Stanford study says 5-minute Bitcoin prediction markets enable settlement manipulation

Cointelegraph 2026-07-15 20:05:08
Context: A recent study conducted by researchers at Stanford University has found that short-duration Bitcoin prediction markets, specifically those with five-minute settlement windows, are vulnerable to manipulation by market participants seeking to influence spot prices around contract settlement. This research, which focused on Polymarket's five-minute Bitcoin prediction markets, suggests that such brief settlement periods create incentives for traders to engage in strategic behavior that can distort market outcomes.
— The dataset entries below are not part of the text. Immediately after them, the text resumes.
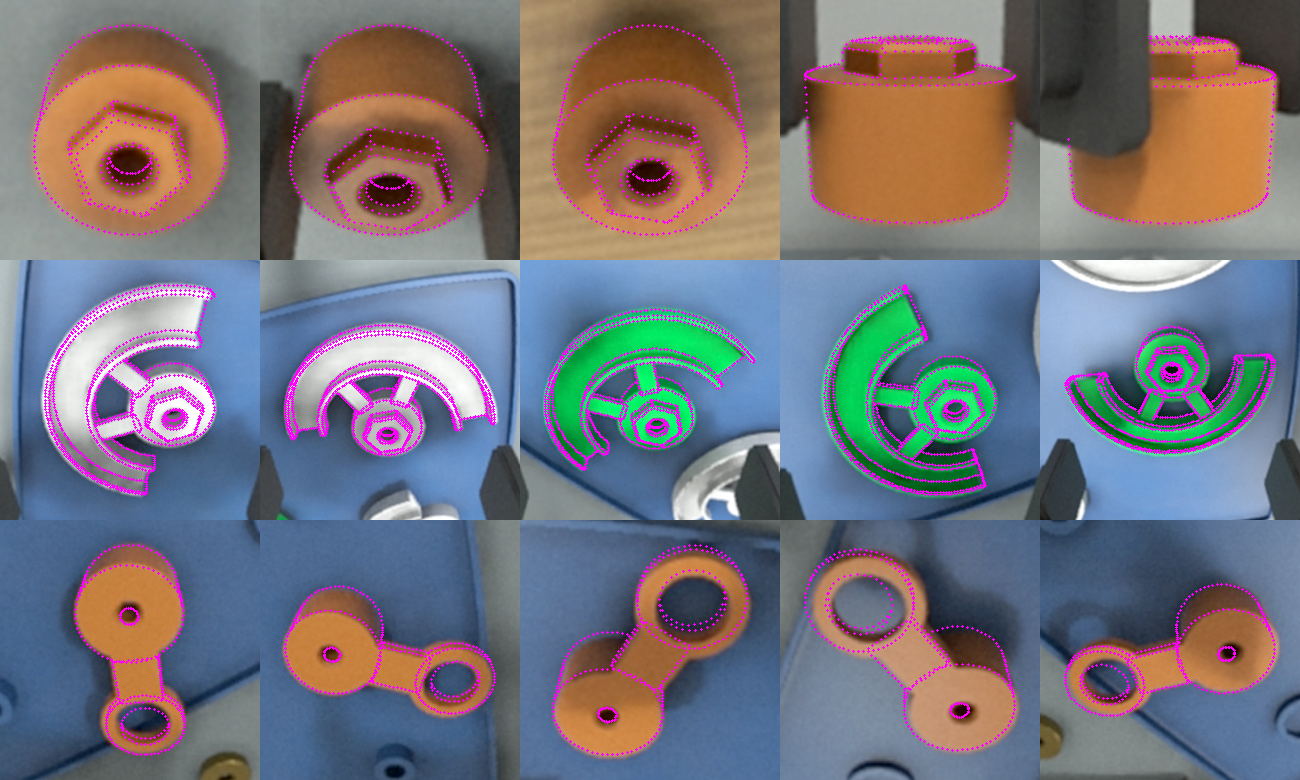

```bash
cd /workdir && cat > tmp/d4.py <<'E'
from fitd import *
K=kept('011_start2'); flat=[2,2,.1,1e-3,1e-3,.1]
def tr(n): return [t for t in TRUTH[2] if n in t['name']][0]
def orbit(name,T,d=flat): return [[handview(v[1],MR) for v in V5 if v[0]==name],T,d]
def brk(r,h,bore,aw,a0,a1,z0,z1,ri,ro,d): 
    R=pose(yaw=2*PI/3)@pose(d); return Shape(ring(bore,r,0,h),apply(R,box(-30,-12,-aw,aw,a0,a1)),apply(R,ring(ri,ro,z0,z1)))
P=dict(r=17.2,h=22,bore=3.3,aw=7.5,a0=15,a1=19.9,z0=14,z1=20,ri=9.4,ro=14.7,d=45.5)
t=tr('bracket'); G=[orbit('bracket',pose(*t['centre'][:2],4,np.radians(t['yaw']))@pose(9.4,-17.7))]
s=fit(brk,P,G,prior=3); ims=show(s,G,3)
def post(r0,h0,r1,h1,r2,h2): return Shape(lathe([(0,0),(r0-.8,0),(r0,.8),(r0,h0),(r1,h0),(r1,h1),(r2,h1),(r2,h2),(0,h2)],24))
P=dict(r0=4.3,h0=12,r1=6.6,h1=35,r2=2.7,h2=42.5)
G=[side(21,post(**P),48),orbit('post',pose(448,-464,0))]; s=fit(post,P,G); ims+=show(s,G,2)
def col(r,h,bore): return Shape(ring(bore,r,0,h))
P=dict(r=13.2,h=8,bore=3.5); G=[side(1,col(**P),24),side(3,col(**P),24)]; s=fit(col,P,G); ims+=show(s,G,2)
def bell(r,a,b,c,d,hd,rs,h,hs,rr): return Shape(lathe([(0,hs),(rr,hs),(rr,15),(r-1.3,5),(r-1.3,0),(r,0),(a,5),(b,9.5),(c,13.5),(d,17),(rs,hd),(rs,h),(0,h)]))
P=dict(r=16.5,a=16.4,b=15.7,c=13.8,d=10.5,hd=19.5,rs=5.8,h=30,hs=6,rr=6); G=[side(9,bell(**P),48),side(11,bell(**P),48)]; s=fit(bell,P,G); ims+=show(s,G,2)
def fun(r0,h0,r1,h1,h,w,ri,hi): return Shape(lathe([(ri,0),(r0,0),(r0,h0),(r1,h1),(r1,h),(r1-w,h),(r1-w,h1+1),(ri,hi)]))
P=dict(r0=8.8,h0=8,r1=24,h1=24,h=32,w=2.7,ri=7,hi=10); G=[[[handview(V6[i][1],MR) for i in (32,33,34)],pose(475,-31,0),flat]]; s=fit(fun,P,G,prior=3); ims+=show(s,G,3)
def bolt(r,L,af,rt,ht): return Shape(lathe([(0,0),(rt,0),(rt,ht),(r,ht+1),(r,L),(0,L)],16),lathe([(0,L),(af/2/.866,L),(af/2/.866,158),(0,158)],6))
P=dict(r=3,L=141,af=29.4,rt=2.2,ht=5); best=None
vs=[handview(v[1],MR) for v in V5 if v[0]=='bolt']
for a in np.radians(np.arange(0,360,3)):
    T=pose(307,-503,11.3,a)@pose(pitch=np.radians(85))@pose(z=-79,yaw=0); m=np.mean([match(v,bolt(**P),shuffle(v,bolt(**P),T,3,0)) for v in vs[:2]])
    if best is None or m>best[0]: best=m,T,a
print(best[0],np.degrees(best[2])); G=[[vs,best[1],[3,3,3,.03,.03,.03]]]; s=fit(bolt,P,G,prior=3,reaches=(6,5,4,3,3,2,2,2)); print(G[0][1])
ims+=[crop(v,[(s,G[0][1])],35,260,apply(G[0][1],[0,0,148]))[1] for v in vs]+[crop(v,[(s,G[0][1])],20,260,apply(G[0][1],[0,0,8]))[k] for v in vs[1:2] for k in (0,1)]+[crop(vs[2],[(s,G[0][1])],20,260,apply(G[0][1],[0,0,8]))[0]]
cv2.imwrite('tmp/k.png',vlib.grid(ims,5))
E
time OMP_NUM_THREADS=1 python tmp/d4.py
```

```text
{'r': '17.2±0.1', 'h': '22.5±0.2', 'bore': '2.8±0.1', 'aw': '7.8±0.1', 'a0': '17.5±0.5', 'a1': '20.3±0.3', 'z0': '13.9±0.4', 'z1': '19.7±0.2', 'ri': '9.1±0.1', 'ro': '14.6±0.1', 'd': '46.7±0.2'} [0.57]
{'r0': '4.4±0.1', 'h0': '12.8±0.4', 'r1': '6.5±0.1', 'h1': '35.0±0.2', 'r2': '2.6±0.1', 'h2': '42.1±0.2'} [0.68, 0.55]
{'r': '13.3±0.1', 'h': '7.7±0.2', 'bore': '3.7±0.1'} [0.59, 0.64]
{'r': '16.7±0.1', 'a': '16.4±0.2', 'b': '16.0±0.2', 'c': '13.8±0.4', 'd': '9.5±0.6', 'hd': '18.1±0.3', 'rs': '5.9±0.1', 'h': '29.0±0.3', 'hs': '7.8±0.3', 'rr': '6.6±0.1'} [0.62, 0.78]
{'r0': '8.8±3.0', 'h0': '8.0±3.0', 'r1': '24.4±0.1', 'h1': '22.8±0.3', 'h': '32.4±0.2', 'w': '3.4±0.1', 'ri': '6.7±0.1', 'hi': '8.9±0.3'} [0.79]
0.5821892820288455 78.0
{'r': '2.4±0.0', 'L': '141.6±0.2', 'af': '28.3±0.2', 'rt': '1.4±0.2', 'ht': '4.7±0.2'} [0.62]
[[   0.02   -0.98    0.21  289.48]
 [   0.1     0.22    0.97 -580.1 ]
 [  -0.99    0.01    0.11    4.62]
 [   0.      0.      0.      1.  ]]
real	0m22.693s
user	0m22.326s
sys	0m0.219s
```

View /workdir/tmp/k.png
The study's findings have implications for the design of prediction markets, highlighting the need for longer settlement windows to mitigate the risk of manipulation.

Key Facts

  • The Stanford University study examined Polymarket's five-minute Bitcoin prediction markets and discovered that they create incentives for market participants to manipulate spot prices around contract settlement.
  • The researchers found that the brief settlement window of five minutes allows traders to engage in strategic behavior, such as buying or selling Bitcoin in large quantities, to influence the spot price and thereby affect the outcome of the prediction market.
  • The study proposes that implementing longer settlement windows for prediction markets could help to mitigate the risk of manipulation, as longer settlement periods would reduce the incentives for traders to engage in strategic behavior aimed at influencing spot prices.